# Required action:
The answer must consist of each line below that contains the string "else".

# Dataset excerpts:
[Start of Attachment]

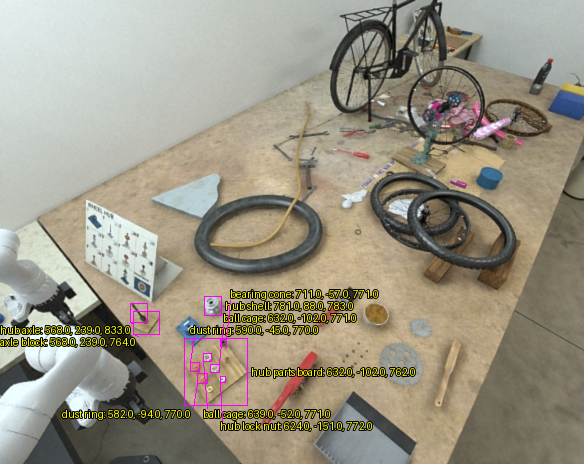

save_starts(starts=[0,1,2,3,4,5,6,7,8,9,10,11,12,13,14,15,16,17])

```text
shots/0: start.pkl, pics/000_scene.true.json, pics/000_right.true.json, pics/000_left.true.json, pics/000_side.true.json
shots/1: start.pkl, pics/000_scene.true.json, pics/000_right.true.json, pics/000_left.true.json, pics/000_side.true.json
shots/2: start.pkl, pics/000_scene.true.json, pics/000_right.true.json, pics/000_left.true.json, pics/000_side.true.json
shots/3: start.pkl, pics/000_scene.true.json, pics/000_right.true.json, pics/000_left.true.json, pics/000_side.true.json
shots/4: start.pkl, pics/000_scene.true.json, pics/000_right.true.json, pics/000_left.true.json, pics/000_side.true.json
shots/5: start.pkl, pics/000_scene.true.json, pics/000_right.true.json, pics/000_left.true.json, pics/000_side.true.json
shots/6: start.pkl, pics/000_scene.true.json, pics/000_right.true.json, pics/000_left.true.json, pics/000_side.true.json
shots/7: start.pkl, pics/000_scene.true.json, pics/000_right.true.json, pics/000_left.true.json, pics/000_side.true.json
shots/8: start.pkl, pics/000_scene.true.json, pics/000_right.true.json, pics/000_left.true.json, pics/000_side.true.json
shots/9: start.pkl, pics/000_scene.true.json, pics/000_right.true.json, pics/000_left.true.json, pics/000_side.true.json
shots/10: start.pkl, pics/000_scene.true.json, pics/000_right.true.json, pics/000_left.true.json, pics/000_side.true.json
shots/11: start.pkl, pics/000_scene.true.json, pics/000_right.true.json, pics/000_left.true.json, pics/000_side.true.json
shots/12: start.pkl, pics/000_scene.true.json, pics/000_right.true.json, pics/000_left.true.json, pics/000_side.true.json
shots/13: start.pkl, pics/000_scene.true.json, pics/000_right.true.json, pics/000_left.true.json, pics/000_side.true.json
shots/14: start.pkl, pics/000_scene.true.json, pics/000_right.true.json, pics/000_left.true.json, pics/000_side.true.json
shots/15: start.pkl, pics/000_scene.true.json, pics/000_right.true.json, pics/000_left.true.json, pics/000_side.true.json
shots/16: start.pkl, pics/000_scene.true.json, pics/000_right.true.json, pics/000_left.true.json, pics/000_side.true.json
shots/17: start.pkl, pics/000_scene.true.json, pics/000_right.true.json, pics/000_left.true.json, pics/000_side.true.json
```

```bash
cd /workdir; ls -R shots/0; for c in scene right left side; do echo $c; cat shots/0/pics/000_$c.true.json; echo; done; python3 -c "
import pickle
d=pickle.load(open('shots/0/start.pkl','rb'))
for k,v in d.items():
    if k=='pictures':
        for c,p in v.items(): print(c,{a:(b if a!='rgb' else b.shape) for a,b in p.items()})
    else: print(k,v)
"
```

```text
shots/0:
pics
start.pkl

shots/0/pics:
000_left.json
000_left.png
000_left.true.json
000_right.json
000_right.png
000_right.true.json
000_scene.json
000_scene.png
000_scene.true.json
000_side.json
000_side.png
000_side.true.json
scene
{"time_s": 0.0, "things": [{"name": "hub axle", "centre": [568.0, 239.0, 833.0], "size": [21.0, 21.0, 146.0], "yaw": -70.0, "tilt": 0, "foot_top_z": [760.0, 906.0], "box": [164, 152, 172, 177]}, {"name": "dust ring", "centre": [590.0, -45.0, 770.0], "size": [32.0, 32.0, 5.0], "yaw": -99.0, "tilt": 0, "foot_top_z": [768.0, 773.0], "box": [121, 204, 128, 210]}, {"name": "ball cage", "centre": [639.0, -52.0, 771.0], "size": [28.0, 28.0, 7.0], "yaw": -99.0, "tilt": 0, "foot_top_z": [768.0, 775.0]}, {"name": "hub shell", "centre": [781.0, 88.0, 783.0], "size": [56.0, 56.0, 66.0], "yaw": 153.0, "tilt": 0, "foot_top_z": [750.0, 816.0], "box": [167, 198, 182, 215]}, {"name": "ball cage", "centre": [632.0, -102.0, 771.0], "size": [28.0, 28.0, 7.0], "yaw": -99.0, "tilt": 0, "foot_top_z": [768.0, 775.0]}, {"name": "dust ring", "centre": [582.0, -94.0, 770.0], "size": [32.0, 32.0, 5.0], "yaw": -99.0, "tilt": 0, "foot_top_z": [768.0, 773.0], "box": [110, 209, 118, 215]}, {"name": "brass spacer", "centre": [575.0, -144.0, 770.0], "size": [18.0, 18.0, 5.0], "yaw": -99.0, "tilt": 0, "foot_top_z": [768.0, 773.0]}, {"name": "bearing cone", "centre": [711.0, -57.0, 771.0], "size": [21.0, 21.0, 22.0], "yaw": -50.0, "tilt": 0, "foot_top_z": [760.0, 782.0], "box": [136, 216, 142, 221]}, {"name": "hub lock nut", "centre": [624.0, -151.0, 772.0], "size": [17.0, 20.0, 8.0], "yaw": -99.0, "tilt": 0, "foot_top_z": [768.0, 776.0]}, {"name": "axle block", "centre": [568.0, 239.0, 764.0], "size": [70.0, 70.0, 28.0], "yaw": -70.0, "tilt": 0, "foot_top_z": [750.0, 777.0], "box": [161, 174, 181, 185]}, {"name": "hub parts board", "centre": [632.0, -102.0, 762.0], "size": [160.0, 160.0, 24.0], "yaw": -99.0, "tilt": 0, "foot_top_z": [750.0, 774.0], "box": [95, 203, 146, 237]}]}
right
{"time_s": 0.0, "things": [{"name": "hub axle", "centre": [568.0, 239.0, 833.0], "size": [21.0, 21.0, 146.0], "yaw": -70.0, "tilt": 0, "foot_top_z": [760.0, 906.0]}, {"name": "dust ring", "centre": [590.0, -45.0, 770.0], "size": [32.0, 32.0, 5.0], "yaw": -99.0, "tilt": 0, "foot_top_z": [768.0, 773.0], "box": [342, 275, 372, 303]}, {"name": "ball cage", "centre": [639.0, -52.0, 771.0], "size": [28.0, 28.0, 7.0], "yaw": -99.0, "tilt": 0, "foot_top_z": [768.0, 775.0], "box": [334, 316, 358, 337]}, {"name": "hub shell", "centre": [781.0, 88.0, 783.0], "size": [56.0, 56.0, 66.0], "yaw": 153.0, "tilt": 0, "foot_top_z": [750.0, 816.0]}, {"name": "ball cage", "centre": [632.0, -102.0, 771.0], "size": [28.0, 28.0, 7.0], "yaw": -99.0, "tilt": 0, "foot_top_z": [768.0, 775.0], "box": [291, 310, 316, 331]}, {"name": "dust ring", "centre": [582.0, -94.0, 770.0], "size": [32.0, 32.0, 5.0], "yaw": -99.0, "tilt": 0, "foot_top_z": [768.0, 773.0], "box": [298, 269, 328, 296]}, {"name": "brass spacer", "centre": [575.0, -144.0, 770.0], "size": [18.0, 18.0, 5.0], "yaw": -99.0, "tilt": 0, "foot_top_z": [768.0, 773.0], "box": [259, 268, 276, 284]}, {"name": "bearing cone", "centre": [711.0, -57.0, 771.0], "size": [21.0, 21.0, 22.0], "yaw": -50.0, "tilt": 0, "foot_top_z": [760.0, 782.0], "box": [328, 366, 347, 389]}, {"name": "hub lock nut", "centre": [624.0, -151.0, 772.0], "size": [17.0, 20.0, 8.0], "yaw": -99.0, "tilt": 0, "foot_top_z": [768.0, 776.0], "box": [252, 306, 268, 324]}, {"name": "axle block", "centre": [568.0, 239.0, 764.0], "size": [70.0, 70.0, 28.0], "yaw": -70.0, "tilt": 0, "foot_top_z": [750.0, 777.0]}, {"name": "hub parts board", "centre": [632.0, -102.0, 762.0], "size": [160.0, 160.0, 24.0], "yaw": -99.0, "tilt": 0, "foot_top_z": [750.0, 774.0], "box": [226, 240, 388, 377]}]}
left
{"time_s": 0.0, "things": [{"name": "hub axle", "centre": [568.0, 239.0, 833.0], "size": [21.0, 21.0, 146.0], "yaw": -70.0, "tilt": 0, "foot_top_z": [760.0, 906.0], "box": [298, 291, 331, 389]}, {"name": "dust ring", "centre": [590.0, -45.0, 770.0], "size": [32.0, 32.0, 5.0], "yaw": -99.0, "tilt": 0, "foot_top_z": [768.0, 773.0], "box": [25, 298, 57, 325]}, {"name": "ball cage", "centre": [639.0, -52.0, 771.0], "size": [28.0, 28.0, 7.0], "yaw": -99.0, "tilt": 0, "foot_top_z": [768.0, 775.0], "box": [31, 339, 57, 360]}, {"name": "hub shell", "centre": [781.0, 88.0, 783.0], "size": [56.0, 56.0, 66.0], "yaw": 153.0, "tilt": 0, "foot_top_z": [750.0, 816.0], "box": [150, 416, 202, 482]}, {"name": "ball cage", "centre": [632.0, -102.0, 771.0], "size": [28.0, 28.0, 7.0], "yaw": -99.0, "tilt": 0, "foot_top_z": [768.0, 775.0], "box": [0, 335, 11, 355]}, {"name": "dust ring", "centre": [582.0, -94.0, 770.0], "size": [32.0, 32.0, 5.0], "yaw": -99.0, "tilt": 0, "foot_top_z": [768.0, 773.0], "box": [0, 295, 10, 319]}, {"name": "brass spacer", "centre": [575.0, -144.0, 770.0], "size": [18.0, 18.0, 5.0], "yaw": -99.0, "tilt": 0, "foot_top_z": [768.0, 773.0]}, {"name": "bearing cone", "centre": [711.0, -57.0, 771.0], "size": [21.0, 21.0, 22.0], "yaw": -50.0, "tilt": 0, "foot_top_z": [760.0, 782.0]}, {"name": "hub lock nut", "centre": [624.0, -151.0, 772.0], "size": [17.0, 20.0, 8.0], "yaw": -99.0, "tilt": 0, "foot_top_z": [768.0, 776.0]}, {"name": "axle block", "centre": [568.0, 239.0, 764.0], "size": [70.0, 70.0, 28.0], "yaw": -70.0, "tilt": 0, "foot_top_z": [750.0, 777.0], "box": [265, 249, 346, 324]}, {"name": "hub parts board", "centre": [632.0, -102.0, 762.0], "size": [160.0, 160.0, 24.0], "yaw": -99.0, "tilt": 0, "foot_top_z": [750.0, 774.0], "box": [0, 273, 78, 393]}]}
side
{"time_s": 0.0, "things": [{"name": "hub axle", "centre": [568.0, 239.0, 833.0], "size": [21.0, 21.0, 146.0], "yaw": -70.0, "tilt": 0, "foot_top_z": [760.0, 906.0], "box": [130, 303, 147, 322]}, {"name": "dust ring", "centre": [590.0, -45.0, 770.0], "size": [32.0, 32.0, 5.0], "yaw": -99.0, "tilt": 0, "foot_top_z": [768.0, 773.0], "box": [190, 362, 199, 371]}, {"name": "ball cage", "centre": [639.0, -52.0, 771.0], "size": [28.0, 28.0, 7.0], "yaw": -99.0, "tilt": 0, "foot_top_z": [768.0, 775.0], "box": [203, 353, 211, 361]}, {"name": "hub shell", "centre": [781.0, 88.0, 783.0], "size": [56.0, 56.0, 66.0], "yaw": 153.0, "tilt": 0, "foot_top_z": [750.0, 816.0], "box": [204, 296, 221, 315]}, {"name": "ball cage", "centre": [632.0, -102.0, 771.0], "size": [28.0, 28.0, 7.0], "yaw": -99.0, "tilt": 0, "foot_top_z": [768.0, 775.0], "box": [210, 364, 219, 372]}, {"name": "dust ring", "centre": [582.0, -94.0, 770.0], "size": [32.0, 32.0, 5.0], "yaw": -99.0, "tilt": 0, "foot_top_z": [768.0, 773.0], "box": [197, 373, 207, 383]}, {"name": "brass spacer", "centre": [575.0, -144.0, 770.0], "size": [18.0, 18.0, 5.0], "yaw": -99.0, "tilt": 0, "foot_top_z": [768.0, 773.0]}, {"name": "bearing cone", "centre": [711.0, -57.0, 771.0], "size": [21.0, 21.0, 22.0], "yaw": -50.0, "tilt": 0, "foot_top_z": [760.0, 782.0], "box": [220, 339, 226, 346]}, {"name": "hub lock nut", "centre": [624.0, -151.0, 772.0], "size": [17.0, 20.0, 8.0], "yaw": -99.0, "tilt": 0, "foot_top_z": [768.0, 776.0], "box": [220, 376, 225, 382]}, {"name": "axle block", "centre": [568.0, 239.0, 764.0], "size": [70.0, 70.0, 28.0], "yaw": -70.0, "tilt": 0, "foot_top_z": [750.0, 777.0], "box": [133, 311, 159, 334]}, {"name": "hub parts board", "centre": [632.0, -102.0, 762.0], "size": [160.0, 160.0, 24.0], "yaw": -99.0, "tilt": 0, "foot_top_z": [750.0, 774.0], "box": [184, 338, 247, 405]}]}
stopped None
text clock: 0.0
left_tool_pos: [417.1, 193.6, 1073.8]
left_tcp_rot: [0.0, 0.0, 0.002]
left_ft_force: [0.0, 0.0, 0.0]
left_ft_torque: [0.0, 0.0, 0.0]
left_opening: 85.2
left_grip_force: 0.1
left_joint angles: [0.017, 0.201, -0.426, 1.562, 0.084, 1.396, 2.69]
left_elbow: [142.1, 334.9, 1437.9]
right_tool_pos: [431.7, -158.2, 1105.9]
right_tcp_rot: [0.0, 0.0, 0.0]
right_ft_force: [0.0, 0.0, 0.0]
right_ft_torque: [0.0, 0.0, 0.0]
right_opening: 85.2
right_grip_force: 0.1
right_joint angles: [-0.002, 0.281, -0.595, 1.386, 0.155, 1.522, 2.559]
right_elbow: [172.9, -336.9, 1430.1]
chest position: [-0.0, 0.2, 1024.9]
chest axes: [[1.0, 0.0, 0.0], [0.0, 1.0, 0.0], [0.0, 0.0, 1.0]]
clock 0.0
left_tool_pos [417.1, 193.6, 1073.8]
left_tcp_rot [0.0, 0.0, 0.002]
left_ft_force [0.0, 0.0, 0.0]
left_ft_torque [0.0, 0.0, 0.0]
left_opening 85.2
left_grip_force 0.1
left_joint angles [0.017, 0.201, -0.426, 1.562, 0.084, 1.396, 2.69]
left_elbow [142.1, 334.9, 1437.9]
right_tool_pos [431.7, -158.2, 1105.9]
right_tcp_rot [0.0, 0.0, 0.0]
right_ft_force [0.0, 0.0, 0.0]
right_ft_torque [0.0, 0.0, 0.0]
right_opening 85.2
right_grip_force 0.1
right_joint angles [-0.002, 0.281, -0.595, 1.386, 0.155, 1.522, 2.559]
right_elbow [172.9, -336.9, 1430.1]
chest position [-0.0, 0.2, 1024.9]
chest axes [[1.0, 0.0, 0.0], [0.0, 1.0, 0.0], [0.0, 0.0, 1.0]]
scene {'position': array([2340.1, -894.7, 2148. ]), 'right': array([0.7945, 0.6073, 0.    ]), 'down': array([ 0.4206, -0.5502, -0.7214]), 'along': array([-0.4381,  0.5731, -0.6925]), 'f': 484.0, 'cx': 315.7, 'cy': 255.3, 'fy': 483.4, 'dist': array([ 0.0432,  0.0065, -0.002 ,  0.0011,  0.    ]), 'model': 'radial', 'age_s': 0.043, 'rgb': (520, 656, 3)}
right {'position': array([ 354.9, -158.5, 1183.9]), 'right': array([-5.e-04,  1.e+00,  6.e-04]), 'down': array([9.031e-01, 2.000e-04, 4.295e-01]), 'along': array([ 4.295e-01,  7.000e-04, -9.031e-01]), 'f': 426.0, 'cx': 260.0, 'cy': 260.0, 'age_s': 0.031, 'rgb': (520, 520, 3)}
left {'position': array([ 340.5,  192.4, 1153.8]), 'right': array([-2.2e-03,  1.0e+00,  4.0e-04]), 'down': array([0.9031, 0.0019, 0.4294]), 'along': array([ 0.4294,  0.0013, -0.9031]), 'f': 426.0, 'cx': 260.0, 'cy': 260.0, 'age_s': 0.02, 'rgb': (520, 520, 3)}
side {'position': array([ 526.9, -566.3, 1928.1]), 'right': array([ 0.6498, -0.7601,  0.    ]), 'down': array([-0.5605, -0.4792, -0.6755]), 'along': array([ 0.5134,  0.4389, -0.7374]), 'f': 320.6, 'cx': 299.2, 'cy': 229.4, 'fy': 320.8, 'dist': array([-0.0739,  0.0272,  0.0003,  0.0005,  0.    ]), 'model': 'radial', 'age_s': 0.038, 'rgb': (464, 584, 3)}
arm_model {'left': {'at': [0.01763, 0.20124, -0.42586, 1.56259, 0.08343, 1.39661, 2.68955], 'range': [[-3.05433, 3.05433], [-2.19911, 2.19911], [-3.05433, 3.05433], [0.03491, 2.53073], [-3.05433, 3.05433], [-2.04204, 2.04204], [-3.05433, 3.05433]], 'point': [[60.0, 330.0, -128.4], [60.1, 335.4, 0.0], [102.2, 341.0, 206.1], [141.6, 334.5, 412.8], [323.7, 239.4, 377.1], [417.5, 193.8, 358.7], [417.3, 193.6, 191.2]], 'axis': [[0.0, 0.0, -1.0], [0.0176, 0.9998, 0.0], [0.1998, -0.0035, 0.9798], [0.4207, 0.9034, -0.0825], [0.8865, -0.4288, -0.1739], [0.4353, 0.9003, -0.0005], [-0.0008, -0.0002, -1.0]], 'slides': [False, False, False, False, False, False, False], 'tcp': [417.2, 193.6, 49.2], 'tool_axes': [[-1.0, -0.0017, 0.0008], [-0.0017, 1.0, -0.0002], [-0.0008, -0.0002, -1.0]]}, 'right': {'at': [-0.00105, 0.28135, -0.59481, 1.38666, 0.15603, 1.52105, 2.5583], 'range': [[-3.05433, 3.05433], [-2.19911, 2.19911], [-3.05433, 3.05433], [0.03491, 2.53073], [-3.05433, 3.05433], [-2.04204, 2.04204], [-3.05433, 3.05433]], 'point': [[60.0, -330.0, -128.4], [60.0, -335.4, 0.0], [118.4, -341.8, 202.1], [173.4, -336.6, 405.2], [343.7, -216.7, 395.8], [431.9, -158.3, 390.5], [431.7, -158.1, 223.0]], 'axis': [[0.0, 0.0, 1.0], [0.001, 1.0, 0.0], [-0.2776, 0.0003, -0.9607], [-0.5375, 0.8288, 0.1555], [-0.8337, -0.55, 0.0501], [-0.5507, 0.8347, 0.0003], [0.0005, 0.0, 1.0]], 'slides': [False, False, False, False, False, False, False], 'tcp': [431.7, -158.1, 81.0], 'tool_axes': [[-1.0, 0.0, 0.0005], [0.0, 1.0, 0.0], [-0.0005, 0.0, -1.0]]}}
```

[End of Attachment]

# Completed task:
        for c,p in v.items(): print(c,{a:(b if a!='rgb' else b.shape) for a,b in p.items()})
    else: print(k,v)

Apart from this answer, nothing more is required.